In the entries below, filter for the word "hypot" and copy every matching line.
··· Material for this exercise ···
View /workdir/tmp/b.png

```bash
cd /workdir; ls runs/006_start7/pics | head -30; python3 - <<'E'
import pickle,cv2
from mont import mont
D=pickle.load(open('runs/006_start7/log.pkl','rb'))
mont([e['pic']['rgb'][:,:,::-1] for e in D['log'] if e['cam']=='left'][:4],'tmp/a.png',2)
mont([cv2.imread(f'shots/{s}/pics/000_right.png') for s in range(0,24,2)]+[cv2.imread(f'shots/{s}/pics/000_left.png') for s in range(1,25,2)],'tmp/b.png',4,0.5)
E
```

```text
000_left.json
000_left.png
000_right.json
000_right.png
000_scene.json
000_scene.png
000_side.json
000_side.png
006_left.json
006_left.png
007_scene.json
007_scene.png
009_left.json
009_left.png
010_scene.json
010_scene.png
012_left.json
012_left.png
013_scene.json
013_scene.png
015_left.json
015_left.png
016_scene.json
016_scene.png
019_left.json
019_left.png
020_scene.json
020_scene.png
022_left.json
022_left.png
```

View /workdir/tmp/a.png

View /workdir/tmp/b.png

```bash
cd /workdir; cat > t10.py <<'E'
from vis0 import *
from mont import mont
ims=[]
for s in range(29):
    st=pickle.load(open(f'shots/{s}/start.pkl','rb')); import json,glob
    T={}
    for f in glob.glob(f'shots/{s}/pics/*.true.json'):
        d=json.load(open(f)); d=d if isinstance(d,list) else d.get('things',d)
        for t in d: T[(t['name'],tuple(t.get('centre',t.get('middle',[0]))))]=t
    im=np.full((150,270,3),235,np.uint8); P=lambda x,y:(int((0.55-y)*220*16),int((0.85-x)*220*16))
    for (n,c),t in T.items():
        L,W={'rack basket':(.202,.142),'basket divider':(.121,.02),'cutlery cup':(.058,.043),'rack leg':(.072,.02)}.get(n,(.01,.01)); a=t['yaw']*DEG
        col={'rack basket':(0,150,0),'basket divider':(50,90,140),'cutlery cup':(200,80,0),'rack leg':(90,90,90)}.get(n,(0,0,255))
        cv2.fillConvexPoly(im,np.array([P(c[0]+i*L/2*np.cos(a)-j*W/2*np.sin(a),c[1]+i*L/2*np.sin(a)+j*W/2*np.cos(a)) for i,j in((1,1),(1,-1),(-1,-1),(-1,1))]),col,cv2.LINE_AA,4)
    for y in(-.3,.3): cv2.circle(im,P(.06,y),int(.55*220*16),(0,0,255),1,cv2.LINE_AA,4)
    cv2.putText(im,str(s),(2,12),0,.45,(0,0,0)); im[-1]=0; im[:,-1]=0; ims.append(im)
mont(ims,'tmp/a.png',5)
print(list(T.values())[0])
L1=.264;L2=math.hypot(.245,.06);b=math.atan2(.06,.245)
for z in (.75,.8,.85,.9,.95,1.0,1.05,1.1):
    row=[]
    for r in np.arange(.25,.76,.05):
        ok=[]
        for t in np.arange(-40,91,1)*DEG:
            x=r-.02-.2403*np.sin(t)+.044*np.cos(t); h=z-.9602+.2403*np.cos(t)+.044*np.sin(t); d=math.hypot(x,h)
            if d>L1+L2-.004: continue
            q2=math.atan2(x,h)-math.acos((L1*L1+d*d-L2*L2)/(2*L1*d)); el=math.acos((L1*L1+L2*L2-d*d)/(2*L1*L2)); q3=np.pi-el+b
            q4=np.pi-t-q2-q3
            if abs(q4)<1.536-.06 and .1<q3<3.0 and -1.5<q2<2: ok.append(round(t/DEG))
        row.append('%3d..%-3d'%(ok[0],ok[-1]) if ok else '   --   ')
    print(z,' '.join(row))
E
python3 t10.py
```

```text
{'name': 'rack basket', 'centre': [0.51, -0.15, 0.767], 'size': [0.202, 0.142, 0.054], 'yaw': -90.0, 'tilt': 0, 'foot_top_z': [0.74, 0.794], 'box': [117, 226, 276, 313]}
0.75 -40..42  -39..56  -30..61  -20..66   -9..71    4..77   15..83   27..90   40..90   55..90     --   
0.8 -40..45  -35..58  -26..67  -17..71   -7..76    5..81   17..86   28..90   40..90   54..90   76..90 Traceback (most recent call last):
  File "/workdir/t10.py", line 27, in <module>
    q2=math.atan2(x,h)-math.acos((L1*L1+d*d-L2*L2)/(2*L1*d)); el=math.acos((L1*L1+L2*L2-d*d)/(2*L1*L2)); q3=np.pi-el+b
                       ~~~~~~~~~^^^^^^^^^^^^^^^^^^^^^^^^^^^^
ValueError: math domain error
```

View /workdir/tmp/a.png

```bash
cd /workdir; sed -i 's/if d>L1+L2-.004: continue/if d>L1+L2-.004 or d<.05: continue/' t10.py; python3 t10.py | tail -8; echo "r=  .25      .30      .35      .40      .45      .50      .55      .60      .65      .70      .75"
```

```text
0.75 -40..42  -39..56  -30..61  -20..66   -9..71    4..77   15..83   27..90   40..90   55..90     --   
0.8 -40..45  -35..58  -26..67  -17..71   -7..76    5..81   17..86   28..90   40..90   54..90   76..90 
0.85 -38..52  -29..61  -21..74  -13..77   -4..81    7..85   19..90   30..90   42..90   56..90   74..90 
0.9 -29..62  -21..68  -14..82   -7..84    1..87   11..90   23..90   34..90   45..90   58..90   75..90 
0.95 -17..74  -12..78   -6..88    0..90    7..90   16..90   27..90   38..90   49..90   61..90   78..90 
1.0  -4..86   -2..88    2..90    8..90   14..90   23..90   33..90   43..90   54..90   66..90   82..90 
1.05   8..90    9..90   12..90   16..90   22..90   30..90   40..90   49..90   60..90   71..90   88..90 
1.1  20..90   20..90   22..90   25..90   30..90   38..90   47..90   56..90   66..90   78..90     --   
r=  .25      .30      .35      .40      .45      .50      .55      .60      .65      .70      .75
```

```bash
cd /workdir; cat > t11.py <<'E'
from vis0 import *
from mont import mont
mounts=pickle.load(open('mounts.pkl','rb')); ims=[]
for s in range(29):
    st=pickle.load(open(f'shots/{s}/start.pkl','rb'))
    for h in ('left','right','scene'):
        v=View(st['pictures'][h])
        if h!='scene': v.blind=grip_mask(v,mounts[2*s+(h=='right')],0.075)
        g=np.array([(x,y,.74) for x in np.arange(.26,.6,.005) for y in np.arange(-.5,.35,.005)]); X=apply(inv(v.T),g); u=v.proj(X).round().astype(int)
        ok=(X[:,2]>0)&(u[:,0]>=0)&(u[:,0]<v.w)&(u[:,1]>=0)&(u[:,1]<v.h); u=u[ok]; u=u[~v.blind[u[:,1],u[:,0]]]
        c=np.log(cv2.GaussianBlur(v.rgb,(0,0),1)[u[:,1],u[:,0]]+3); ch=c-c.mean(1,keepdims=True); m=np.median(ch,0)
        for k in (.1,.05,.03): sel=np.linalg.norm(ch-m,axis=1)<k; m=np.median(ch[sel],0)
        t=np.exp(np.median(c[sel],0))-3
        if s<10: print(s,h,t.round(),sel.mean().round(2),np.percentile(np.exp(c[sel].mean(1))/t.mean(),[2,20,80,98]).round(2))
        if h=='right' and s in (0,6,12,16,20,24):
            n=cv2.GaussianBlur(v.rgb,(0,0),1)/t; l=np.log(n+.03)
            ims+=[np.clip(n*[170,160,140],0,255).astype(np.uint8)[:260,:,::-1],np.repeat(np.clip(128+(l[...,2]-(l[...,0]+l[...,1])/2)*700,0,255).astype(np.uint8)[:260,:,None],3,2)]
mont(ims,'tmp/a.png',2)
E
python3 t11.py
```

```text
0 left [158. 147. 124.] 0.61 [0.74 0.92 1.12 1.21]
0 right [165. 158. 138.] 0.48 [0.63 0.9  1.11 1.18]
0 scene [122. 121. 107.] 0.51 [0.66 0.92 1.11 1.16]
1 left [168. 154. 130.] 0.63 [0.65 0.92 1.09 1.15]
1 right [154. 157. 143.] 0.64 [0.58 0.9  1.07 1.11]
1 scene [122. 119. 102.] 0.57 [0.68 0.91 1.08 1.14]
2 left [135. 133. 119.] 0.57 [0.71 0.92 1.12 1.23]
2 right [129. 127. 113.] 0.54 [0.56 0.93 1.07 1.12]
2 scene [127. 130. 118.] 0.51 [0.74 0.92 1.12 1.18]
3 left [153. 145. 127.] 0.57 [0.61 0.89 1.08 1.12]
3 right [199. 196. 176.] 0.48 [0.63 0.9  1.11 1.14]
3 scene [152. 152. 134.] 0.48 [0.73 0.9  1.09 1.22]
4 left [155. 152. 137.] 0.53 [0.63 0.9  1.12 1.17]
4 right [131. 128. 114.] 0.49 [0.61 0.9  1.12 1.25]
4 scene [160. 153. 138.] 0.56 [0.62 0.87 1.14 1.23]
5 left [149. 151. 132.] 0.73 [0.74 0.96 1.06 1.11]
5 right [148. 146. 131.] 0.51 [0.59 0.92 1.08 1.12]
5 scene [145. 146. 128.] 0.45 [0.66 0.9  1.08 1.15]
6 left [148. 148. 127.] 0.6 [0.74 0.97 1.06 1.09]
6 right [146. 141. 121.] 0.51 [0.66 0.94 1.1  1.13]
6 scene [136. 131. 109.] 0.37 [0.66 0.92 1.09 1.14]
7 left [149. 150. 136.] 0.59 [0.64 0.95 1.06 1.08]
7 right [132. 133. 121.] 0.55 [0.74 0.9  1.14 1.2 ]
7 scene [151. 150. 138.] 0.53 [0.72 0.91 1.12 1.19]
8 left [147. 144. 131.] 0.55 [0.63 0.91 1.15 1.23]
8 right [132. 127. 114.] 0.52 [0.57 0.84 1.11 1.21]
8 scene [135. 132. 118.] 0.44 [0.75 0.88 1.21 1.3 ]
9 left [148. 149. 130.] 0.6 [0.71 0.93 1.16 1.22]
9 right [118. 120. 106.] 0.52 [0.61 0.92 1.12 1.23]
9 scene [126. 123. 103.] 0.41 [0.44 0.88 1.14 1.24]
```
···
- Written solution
L1=.264;L2=math.hypot(.245,.06);b=math.atan2(.06,.245)
            x=r-.02-.2403*np.sin(t)+.044*np.cos(t); h=z-.9602+.2403*np.cos(t)+.044*np.sin(t); d=math.hypot(x,h)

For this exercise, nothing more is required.